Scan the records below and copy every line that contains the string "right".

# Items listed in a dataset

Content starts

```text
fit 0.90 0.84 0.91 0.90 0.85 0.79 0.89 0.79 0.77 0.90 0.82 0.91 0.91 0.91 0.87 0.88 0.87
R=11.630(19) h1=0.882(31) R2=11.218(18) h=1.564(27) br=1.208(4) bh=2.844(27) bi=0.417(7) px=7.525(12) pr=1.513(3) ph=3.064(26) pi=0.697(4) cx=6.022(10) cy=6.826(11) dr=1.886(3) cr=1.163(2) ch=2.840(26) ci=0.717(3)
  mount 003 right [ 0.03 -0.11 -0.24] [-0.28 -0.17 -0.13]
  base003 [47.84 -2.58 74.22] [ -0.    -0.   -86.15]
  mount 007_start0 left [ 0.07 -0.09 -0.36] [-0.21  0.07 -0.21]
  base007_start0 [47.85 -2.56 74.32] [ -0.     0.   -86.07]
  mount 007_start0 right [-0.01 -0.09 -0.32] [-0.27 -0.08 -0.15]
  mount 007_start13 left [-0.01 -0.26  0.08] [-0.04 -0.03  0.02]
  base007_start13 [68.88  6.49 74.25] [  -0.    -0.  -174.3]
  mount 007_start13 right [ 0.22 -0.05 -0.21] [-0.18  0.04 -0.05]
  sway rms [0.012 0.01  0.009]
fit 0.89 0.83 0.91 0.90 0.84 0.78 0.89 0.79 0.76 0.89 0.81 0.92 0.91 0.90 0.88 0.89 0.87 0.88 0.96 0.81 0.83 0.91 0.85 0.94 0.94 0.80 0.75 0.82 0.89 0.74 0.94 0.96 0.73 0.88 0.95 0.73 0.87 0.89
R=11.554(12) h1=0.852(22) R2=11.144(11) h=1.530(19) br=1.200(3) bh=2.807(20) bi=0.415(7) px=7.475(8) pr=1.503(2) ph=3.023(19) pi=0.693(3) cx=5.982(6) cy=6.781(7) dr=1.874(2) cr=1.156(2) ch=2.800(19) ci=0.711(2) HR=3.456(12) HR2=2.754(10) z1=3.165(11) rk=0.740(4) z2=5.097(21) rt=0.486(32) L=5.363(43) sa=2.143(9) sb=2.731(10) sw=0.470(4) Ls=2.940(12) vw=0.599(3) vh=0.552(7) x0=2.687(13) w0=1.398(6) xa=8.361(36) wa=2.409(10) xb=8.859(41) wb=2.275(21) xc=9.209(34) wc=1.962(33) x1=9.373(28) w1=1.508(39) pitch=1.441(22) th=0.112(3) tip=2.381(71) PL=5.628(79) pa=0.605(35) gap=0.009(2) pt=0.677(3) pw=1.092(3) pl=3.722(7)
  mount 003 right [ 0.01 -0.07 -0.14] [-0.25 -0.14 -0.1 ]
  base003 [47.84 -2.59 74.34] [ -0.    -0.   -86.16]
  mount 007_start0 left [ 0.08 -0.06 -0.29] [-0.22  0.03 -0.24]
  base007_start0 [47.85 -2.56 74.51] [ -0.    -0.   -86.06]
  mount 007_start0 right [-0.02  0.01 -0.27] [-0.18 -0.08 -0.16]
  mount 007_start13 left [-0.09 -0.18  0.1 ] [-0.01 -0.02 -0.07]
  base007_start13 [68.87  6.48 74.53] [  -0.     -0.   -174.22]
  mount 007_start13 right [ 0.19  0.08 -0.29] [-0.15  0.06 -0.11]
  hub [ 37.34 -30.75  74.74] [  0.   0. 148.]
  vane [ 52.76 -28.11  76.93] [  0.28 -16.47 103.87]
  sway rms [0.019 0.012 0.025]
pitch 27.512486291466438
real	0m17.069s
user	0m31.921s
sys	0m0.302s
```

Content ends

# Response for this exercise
  mount 003 right [ 0.03 -0.11 -0.24] [-0.28 -0.17 -0.13]
  mount 007_start0 right [-0.01 -0.09 -0.32] [-0.27 -0.08 -0.15]
  mount 007_start13 right [ 0.22 -0.05 -0.21] [-0.18  0.04 -0.05]
  mount 003 right [ 0.01 -0.07 -0.14] [-0.25 -0.14 -0.1 ]
  mount 007_start0 right [-0.02  0.01 -0.27] [-0.18 -0.08 -0.16]
  mount 007_start13 right [ 0.19  0.08 -0.29] [-0.15  0.06 -0.11]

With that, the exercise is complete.